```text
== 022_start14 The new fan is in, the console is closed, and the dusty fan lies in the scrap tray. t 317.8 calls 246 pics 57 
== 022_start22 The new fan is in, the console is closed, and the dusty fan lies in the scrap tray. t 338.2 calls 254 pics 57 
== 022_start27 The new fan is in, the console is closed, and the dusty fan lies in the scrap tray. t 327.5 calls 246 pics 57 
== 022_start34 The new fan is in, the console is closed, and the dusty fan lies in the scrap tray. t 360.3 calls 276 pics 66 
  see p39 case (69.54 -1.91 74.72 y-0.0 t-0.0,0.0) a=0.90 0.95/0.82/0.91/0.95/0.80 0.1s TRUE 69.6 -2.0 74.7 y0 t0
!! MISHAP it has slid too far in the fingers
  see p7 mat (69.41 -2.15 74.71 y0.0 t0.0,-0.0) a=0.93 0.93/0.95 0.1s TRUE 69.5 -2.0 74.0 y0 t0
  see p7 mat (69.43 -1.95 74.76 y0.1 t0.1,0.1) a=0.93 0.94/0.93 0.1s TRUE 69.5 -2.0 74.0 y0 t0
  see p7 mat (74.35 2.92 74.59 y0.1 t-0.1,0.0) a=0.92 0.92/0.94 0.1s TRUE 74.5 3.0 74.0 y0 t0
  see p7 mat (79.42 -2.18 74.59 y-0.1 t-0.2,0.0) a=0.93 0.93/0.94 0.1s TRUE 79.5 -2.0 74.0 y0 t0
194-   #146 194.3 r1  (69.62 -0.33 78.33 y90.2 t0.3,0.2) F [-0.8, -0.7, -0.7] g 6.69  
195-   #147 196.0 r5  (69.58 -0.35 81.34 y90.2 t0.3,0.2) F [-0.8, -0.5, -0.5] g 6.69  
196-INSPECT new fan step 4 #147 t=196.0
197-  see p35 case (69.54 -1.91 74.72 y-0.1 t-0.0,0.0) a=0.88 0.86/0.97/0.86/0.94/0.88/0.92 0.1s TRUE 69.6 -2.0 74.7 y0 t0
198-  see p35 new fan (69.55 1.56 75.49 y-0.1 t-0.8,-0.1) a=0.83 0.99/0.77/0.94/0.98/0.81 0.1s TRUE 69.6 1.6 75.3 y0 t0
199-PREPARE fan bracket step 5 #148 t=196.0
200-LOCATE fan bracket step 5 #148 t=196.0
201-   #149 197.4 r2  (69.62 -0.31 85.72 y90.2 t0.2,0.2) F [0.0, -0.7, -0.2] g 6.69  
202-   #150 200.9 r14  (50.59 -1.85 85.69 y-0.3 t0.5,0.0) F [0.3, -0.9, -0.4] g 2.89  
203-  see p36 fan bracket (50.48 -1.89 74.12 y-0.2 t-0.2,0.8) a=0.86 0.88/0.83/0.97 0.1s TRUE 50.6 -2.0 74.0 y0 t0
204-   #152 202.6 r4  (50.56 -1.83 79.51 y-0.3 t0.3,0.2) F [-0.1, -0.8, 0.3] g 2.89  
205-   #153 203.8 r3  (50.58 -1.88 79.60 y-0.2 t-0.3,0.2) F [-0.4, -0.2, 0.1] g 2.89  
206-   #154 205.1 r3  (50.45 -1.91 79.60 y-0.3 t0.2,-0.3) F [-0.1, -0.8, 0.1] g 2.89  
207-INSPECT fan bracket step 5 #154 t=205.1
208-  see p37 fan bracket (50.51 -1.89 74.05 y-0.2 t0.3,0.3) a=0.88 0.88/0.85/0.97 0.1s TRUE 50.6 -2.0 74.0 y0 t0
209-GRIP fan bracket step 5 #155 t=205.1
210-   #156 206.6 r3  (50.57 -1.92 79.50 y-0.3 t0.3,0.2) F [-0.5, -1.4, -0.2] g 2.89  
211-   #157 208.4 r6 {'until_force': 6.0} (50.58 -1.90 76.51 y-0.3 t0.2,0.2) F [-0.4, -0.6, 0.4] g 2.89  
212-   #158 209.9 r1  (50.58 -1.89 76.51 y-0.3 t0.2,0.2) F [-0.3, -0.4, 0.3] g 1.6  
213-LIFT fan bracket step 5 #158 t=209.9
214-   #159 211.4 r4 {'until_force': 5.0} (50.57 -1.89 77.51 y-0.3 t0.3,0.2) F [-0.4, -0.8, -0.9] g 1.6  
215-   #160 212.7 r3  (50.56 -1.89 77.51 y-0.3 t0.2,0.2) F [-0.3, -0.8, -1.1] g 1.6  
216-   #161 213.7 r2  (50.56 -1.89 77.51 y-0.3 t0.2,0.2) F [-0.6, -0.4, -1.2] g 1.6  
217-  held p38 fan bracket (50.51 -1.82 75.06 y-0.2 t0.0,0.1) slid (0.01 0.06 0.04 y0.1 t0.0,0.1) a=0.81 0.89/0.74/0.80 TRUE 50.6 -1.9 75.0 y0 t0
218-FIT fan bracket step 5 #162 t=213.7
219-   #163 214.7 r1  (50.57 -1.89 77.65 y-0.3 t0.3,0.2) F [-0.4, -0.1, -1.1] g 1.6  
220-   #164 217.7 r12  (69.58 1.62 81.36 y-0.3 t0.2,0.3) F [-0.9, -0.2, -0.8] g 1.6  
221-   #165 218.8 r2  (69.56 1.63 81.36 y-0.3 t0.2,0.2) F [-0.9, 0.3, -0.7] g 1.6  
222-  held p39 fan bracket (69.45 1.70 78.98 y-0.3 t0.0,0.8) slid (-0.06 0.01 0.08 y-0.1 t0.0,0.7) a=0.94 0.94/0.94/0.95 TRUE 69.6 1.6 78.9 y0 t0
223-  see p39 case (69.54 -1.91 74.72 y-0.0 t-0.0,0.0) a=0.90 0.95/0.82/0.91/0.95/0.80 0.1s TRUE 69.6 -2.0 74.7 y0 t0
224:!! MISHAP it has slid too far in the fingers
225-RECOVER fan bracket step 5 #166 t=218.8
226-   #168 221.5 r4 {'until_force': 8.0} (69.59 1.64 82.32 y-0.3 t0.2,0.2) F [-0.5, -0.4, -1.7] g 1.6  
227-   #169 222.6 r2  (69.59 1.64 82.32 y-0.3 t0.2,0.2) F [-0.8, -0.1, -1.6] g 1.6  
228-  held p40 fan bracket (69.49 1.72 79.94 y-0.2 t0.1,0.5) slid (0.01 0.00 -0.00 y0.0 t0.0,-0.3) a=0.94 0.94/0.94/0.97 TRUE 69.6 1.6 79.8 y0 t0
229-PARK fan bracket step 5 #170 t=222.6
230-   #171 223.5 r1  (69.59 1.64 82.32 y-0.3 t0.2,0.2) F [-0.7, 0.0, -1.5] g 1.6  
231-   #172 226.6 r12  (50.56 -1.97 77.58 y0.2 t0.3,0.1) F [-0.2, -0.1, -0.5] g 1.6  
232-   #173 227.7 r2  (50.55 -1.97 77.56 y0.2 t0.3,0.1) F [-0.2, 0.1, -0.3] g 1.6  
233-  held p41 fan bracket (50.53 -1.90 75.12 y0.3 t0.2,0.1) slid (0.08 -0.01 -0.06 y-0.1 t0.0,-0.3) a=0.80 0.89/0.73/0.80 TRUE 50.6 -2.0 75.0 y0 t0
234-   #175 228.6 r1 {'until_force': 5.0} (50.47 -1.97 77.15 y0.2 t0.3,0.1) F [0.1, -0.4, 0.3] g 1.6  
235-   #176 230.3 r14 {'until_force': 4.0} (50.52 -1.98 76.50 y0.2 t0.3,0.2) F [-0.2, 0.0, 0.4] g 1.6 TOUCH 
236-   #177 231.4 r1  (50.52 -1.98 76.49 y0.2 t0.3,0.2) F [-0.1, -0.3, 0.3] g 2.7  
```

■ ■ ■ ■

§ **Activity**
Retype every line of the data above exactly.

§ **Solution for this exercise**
```text
== 022_start14 The new fan is in, the console is closed, and the dusty fan lies in the scrap tray. t 317.8 calls 246 pics 57 
== 022_start22 The new fan is in, the console is closed, and the dusty fan lies in the scrap tray. t 338.2 calls 254 pics 57 
== 022_start27 The new fan is in, the console is closed, and the dusty fan lies in the scrap tray. t 327.5 calls 246 pics 57 
== 022_start34 The new fan is in, the console is closed, and the dusty fan lies in the scrap tray. t 360.3 calls 276 pics 66 
  see p39 case (69.54 -1.91 74.72 y-0.0 t-0.0,0.0) a=0.90 0.95/0.82/0.91/0.95/0.80 0.1s TRUE 69.6 -2.0 74.7 y0 t0
!! MISHAP it has slid too far in the fingers
  see p7 mat (69.41 -2.15 74.71 y0.0 t0.0,-0.0) a=0.93 0.93/0.95 0.1s TRUE 69.5 -2.0 74.0 y0 t0
  see p7 mat (69.43 -1.95 74.76 y0.1 t0.1,0.1) a=0.93 0.94/0.93 0.1s TRUE 69.5 -2.0 74.0 y0 t0
  see p7 mat (74.35 2.92 74.59 y0.1 t-0.1,0.0) a=0.92 0.92/0.94 0.1s TRUE 74.5 3.0 74.0 y0 t0
  see p7 mat (79.42 -2.18 74.59 y-0.1 t-0.2,0.0) a=0.93 0.93/0.94 0.1s TRUE 79.5 -2.0 74.0 y0 t0
194-   #146 194.3 r1  (69.62 -0.33 78.33 y90.2 t0.3,0.2) F [-0.8, -0.7, -0.7] g 6.69  
195-   #147 196.0 r5  (69.58 -0.35 81.34 y90.2 t0.3,0.2) F [-0.8, -0.5, -0.5] g 6.69  
196-INSPECT new fan step 4 #147 t=196.0
197-  see p35 case (69.54 -1.91 74.72 y-0.1 t-0.0,0.0) a=0.88 0.86/0.97/0.86/0.94/0.88/0.92 0.1s TRUE 69.6 -2.0 74.7 y0 t0
198-  see p35 new fan (69.55 1.56 75.49 y-0.1 t-0.8,-0.1) a=0.83 0.99/0.77/0.94/0.98/0.81 0.1s TRUE 69.6 1.6 75.3 y0 t0
199-PREPARE fan bracket step 5 #148 t=196.0
200-LOCATE fan bracket step 5 #148 t=196.0
201-   #149 197.4 r2  (69.62 -0.31 85.72 y90.2 t0.2,0.2) F [0.0, -0.7, -0.2] g 6.69  
202-   #150 200.9 r14  (50.59 -1.85 85.69 y-0.3 t0.5,0.0) F [0.3, -0.9, -0.4] g 2.89  
203-  see p36 fan bracket (50.48 -1.89 74.12 y-0.2 t-0.2,0.8) a=0.86 0.88/0.83/0.97 0.1s TRUE 50.6 -2.0 74.0 y0 t0
204-   #152 202.6 r4  (50.56 -1.83 79.51 y-0.3 t0.3,0.2) F [-0.1, -0.8, 0.3] g 2.89  
205-   #153 203.8 r3  (50.58 -1.88 79.60 y-0.2 t-0.3,0.2) F [-0.4, -0.2, 0.1] g 2.89  
206-   #154 205.1 r3  (50.45 -1.91 79.60 y-0.3 t0.2,-0.3) F [-0.1, -0.8, 0.1] g 2.89  
207-INSPECT fan bracket step 5 #154 t=205.1
208-  see p37 fan bracket (50.51 -1.89 74.05 y-0.2 t0.3,0.3) a=0.88 0.88/0.85/0.97 0.1s TRUE 50.6 -2.0 74.0 y0 t0
209-GRIP fan bracket step 5 #155 t=205.1
210-   #156 206.6 r3  (50.57 -1.92 79.50 y-0.3 t0.3,0.2) F [-0.5, -1.4, -0.2] g 2.89  
211-   #157 208.4 r6 {'until_force': 6.0} (50.58 -1.90 76.51 y-0.3 t0.2,0.2) F [-0.4, -0.6, 0.4] g 2.89  
212-   #158 209.9 r1  (50.58 -1.89 76.51 y-0.3 t0.2,0.2) F [-0.3, -0.4, 0.3] g 1.6  
213-LIFT fan bracket step 5 #158 t=209.9
214-   #159 211.4 r4 {'until_force': 5.0} (50.57 -1.89 77.51 y-0.3 t0.3,0.2) F [-0.4, -0.8, -0.9] g 1.6  
215-   #160 212.7 r3  (50.56 -1.89 77.51 y-0.3 t0.2,0.2) F [-0.3, -0.8, -1.1] g 1.6  
216-   #161 213.7 r2  (50.56 -1.89 77.51 y-0.3 t0.2,0.2) F [-0.6, -0.4, -1.2] g 1.6  
217-  held p38 fan bracket (50.51 -1.82 75.06 y-0.2 t0.0,0.1) slid (0.01 0.06 0.04 y0.1 t0.0,0.1) a=0.81 0.89/0.74/0.80 TRUE 50.6 -1.9 75.0 y0 t0
218-FIT fan bracket step 5 #162 t=213.7
219-   #163 214.7 r1  (50.57 -1.89 77.65 y-0.3 t0.3,0.2) F [-0.4, -0.1, -1.1] g 1.6  
220-   #164 217.7 r12  (69.58 1.62 81.36 y-0.3 t0.2,0.3) F [-0.9, -0.2, -0.8] g 1.6  
221-   #165 218.8 r2  (69.56 1.63 81.36 y-0.3 t0.2,0.2) F [-0.9, 0.3, -0.7] g 1.6  
222-  held p39 fan bracket (69.45 1.70 78.98 y-0.3 t0.0,0.8) slid (-0.06 0.01 0.08 y-0.1 t0.0,0.7) a=0.94 0.94/0.94/0.95 TRUE 69.6 1.6 78.9 y0 t0
223-  see p39 case (69.54 -1.91 74.72 y-0.0 t-0.0,0.0) a=0.90 0.95/0.82/0.91/0.95/0.80 0.1s TRUE 69.6 -2.0 74.7 y0 t0
224:!! MISHAP it has slid too far in the fingers
225-RECOVER fan bracket step 5 #166 t=218.8
226-   #168 221.5 r4 {'until_force': 8.0} (69.59 1.64 82.32 y-0.3 t0.2,0.2) F [-0.5, -0.4, -1.7] g 1.6  
227-   #169 222.6 r2  (69.59 1.64 82.32 y-0.3 t0.2,0.2) F [-0.8, -0.1, -1.6] g 1.6  
228-  held p40 fan bracket (69.49 1.72 79.94 y-0.2 t0.1,0.5) slid (0.01 0.00 -0.00 y0.0 t0.0,-0.3) a=0.94 0.94/0.94/0.97 TRUE 69.6 1.6 79.8 y0 t0
229-PARK fan bracket step 5 #170 t=222.6
230-   #171 223.5 r1  (69.59 1.64 82.32 y-0.3 t0.2,0.2) F [-0.7, 0.0, -1.5] g 1.6  
231-   #172 226.6 r12  (50.56 -1.97 77.58 y0.2 t0.3,0.1) F [-0.2, -0.1, -0.5] g 1.6  
232-   #173 227.7 r2  (50.55 -1.97 77.56 y0.2 t0.3,0.1) F [-0.2, 0.1, -0.3] g 1.6  
233-  held p41 fan bracket (50.53 -1.90 75.12 y0.3 t0.2,0.1) slid (0.08 -0.01 -0.06 y-0.1 t0.0,-0.3) a=0.80 0.89/0.73/0.80 TRUE 50.6 -2.0 75.0 y0 t0
234-   #175 228.6 r1 {'until_force': 5.0} (50.47 -1.97 77.15 y0.2 t0.3,0.1) F [0.1, -0.4, 0.3] g 1.6  
235-   #176 230.3 r14 {'until_force': 4.0} (50.52 -1.98 76.50 y0.2 t0.3,0.2) F [-0.2, 0.0, 0.4] g 1.6 TOUCH 
236-   #177 231.4 r1  (50.52 -1.98 76.49 y0.2 t0.3,0.2) F [-0.1, -0.3, 0.3] g 2.7  
```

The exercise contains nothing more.